In many Transducers linear relationship between the input and output is assumed over the working range. i.e., for the given input the obtained output will produce a graph of straight line.

But some times this linearity will not be occurred due to certain possible errors. The error is defined as the maximum difference from the straight line. It is known as Non-Linearity error. Various methods are used for the numerical expressions of the non-linearity error.

This error is generally defined by percentage of the full range output. We can identify the non-linearity error by observing the linear relationship of the input and output, plot them in a straight line on a graph.

Then the non-linearity function for the input and output also plot in the same graph. Surely, this non-linearity will not be in straight line. The difference between two graphs is called error (non-linearity error). Below image shows the graph of non-linearity error .

Non-Linearity error graph


Repeatability /reproducibility in transducer is defined as the ability to give the same output for the applications of the same input value.

The error occurring from the same output not given with repeated applications is usually expressed as a percentage of the full range output.

Repeatability = (max value- min value)/ full range * 100

For example, the maximum resistance measured in system of 100 ℃ is  75Ω and the minimum resistance is 0.1 Ω  of  the range (0 to 75 Ω), then the repeatability is calculated by

Repeatability = (75-0.1)/75  *100

Repeatability = 74.9/75 = 0.99 *100

Repeatability = 99

For the system the repeatability will be 99% for the same output value for the same input.

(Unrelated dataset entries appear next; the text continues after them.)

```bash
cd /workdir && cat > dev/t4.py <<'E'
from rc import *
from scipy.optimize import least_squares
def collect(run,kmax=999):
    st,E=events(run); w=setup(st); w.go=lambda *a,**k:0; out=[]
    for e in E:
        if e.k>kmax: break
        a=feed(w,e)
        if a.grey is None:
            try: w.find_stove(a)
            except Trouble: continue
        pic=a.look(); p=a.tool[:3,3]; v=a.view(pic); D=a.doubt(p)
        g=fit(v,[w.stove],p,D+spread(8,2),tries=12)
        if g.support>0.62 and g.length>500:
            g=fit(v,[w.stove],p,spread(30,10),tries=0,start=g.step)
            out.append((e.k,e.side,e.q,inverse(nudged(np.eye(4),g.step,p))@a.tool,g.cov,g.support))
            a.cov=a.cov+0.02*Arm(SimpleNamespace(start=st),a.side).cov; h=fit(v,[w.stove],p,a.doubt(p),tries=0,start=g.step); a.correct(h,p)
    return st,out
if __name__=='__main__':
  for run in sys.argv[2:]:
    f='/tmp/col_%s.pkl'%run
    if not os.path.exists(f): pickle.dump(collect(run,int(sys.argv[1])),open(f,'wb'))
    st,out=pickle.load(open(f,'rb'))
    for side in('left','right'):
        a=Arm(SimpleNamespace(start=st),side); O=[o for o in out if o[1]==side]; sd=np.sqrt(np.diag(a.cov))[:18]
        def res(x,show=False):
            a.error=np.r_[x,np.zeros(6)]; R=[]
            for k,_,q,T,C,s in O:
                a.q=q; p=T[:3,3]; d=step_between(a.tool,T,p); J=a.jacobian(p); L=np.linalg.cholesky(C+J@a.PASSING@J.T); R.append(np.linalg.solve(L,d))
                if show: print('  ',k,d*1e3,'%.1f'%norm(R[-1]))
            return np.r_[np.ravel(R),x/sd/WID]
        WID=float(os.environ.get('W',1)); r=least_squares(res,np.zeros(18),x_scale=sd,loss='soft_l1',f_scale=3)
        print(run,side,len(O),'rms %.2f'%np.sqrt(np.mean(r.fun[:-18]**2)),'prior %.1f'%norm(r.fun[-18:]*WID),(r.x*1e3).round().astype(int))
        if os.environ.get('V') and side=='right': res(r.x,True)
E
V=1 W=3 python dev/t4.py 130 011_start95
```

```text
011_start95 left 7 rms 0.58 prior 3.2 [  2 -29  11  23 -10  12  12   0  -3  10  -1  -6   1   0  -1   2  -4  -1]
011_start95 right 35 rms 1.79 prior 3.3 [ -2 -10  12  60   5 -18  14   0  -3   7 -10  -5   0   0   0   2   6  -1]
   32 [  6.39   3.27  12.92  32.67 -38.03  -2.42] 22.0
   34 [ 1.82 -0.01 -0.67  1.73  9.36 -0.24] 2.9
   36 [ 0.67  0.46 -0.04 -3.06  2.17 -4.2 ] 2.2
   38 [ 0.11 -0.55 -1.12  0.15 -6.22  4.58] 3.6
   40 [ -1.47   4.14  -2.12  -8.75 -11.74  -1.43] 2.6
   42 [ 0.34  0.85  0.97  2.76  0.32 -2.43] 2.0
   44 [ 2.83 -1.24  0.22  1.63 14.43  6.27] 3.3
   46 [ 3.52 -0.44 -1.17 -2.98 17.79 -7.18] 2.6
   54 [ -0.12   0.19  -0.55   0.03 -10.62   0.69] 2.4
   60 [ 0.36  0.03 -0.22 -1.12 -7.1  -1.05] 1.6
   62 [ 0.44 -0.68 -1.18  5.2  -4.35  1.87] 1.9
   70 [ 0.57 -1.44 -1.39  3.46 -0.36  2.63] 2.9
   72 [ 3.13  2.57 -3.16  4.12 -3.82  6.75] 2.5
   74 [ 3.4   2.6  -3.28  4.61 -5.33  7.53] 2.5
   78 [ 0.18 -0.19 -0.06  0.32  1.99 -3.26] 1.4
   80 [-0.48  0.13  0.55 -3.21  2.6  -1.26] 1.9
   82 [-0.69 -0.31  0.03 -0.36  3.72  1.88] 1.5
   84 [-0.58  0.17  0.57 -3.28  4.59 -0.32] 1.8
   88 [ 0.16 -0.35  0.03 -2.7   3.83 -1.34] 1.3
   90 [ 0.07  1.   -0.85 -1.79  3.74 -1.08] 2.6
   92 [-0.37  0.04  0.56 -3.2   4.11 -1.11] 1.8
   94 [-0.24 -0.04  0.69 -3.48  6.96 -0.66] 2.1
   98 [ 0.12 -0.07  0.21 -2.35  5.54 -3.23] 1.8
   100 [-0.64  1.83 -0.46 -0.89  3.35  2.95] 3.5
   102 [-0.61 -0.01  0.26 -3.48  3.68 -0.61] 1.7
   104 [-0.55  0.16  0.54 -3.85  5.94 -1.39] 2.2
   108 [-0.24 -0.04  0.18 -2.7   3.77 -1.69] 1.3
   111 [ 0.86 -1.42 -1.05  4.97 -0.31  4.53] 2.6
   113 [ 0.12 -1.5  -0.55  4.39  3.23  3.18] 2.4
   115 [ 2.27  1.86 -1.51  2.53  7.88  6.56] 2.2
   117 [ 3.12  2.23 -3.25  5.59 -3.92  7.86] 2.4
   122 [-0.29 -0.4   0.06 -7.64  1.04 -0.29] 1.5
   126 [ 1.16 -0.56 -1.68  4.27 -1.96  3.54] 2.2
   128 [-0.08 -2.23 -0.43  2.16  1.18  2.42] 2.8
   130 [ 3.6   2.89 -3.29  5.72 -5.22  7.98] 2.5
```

Stability of a transducer is the performance of a transducer which will give the same output when used to measure the same input for a period of time.

Normally, stability is nothing but for the constant given input the output will be stable only for given period of time in the measurement system.


The term drift is used to describe the change in output for a given period of time for the same input.

The drift may be expressed as percentage of the full range of output. There is a term called  Zero Drift  which is used to describe the change in output on the system when there is no input or zero input.

Dead Band

The dead band of a transducer is the range of input values in the system for which there will be no output.

For example , in a Load measurement system the change of resistance will define the amount of weight but if there will be no output for some range of input after that output will occur similarly.

The space / time where there is no output for the input is known as Dead Band or Dead space.


When the input varies continuously over the range in the system, which may cause small change in output signals. Resolution is nothing but small change in input will cause the observable change in output also.

For example, in wire wound potentiometer the slider moves from one turn to the next one which will change the output resistance reasonably. For a transducer giving a digital output will produce a smallest change in output signal is 1 bit.

Output Impedance

The term output impedance comes to the action in transducers is when it gives an electrical signal output is interfaced with an electronic circuit.

Because this impedance is being connected with circuits either in series or parallel connection. The process of this action will gradually modify the behavior of the system to which it is connected.